No, they didn't, and every single thing you've suggested about their gaming platform is also true about every other streaming platform, and yet none, literally none, of those platforms have tried any of the things you're complaining about.
You basically just made up a bunch of things to complain about because nothing in the actual release was objectionable. Yours is not a helpful way to react, my friend, though it is a popular one.
I’m open to debate about how this could be priced, but I’m pretty comfortable pointing to existing cloud computing business models or streaming services as a precedent.
I would invite you to come up with an alternative business model for serving people who like to play high end graphics games for many hours a day.
Why are you this comfortable? Netflix, YouTube TV, Twitch, Sling, Amazon Prime Video -- basically all streaming services offer flat rates, not per-MB ones.
Further, all existing game library services tout unlimited gaming as a primary selling point! That's the primary reason you opt into Gamefly or Nvidia Shield, at least according to their own marketing.
And this offering is not for high-end gamers. It's taking the benefits high-end gamers get for their investment into their hardware, and making it available to the millions of more casual gamers. This isn't for high-end gamers, so creating a business model for them using Stadia makes no sense.

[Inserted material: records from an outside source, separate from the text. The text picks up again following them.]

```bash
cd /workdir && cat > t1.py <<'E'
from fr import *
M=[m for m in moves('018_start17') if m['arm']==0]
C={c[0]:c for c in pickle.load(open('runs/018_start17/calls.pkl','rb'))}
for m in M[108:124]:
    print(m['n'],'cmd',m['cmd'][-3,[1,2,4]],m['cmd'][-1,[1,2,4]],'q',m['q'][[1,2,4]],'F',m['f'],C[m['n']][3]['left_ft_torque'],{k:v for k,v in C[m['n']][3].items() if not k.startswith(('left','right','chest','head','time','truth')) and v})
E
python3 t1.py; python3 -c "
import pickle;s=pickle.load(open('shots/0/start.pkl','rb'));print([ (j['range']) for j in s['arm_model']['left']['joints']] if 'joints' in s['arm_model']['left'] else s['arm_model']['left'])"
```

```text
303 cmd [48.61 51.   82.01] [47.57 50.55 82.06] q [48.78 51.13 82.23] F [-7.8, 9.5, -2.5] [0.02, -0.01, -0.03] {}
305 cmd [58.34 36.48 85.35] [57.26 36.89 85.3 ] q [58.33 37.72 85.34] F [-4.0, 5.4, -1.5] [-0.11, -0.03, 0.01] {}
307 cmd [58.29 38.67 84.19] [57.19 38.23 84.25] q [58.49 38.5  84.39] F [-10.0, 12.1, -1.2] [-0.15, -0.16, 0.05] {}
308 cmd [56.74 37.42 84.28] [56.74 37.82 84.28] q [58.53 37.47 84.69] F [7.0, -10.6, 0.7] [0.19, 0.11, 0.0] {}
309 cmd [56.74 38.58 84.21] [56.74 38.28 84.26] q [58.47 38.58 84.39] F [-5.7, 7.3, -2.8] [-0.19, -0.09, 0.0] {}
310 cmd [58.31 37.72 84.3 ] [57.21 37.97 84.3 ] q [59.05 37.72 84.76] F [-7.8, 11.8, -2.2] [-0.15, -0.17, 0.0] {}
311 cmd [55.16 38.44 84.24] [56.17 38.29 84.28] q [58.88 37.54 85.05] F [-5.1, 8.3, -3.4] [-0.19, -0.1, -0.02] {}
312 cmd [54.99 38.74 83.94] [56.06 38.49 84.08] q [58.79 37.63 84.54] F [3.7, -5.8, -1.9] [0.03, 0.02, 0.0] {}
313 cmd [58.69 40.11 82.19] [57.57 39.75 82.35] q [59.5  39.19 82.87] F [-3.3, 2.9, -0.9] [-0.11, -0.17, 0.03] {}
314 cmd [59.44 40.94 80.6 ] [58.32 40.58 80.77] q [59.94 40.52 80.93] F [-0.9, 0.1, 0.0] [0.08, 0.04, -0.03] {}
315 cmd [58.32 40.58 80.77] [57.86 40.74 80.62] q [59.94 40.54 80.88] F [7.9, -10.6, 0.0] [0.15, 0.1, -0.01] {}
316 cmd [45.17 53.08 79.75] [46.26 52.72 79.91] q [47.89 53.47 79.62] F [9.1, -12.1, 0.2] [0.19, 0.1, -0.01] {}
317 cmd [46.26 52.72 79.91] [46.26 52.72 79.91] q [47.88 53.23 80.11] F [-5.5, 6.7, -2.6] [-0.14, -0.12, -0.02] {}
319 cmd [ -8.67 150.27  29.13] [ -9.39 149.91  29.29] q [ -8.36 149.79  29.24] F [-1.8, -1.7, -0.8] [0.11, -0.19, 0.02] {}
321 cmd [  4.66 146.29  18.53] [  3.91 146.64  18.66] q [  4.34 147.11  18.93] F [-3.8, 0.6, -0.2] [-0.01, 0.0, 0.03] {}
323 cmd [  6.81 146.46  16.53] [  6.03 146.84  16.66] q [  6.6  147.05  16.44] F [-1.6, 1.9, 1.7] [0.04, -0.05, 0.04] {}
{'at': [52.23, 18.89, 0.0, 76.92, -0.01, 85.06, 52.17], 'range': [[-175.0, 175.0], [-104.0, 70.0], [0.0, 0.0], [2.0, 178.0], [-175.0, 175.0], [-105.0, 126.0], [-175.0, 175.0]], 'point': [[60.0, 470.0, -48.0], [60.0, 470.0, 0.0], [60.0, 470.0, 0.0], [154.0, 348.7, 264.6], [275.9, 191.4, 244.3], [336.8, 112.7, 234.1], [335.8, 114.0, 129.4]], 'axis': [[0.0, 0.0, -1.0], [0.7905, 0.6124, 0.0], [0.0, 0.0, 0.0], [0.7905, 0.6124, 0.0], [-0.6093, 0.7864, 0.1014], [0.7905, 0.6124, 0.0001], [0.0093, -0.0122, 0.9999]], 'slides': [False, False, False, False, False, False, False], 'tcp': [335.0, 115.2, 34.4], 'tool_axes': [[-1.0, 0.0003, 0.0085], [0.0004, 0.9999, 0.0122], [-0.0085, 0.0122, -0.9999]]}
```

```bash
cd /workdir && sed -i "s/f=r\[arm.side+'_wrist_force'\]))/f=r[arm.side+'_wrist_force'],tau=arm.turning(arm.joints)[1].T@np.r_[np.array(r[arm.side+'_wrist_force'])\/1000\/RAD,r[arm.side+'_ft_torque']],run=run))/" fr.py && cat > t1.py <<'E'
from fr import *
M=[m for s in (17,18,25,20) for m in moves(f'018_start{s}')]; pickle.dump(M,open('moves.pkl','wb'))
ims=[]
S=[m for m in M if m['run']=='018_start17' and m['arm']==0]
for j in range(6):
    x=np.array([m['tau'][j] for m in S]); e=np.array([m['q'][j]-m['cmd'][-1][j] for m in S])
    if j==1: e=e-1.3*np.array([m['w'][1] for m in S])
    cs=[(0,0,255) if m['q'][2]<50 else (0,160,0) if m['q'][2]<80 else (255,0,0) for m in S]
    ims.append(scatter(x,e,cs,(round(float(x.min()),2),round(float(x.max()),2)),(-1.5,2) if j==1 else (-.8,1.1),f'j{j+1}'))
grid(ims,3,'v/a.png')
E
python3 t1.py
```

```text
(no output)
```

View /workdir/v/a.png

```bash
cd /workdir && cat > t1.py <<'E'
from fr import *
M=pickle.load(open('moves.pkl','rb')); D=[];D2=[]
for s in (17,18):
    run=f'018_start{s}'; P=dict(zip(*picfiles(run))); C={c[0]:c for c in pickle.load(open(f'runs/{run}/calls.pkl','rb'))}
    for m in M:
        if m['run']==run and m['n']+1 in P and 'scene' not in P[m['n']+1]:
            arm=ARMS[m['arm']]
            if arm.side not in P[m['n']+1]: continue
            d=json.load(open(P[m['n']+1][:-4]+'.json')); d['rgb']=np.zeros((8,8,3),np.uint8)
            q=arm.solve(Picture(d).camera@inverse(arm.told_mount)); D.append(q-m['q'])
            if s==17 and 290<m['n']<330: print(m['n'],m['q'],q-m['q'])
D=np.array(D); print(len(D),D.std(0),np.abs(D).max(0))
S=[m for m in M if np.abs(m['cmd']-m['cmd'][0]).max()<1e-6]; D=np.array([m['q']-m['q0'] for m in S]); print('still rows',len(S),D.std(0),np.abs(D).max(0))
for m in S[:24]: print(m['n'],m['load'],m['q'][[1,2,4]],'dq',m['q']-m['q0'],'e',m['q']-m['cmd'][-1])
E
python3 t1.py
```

Finally, you're not thinking of this at the right layer if you're thinking in terms of things like s3, ec2, lambda, etc.. This is the product that's built on top of those, and the single price problem has been present for hundreds of years. It's a solved one, just ask any current MMO or hell, any clothing manufacturer. You're basically saying that an XL t-shirt is going to cost the same as a S t-shirt, despite tens of thousands of examples to the contrary.
YouTube (and Google Play TV & Movies, which appears to carry the same for-sale/rent content in a different storefront) and Amazon Video also both offer purchase of individual content items as well as a common flat rate subscription to certain content.
I don't agree. Anything is scalable.
This does benefit from economies of scale, but it’s not something you can just solve with infrastructure and fixed cost. No matter how many computers you have, you’re still going to do multiple orders of magnitude more calculations to render high end games than stream a song. And you’re going to deal with difficult load balances because every twelve year old gets home from school at the same time (exaggeration but point stands). GPU time costs money.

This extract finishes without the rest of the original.